We are scouring the map, focusing on older areas of town. There’s an amusement park I think I might remember, and there’s the Pink Palace, a children’s museum I used to visit with my father, and — there! Peabody School. Evidence of the past, it seems, can actually be found. We leave the suburban shopping center behind and find the neighborhood — which doesn’t in truth seem all that familiar, though it’s interesting and lively: there are old storefronts getting re-made into galleries and cafés, a familiar urban dynamic. We try once more to find Ramses Street, but it’s no luck, nothing seems right, until we turn a corner and there is the school — limestone or some other yellowy stone, a handsome if somewhat self-important-looking building from the first half of the twentieth century, not a school anymore but a community center. We park, walk across the street, up the steps — and it is only there, when I turn around and stand facing the street, that the body remembers: suddenly it is very clear to me; what I need to do to walk home; I know the way, the turns to take, which had been so important forty years ago, my first long independent walk.
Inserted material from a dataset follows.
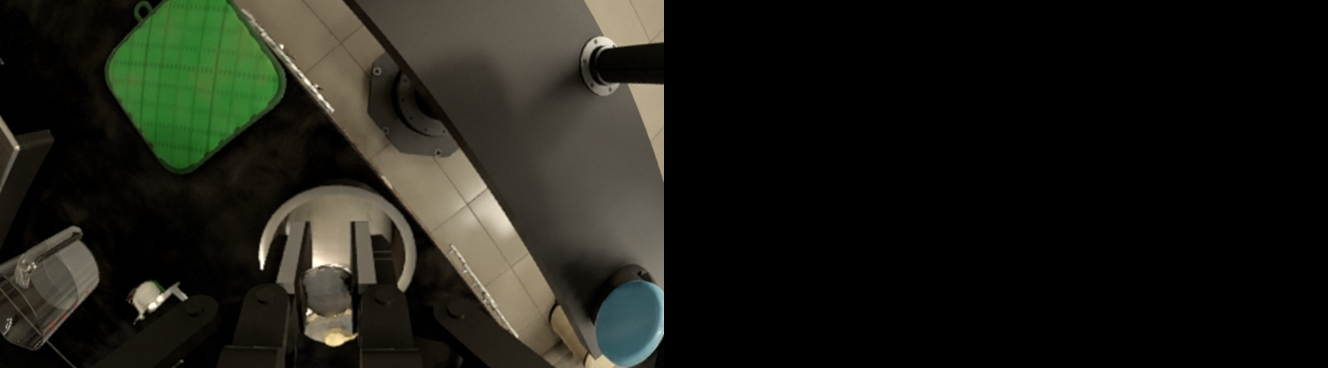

It’s the strangest sensation, knowing the way on a level that seems to reside beneath thinking — and it leads us down one street (there were big trees there that dripped in the rain), a right turn, another onto — McIlhenny! That was it; the name of our street was never Ramses. I made that up, out of the memory of mummies in the museum, and the word “Memphis,” and the fact that our house had fat, tapering columns like diminutive versions of the pillars at Luxor. I loved archaeology as a child, and I’d have to be an excavator to find any remnant of our old house now — gone, torn down to make way for apartments, but all around it are the bungalows of a neighborhood I recognize. It’s become a black, working-class neighborhood now, which has preserved it, to some degree, since nobody’s had the money to make these houses unrecognizable: same columns and porch swings, same grassy lawns and delicate mimosas and live oaks with their big roots buckling the sidewalks. All vaguely familiar, none of them quite mine, and of course we aren’t quite welcome here, we don’t really make sense, two white guys in a Volvo full of pets — a car my memoir paid for, incidentally — driving around slowly, looking and looking.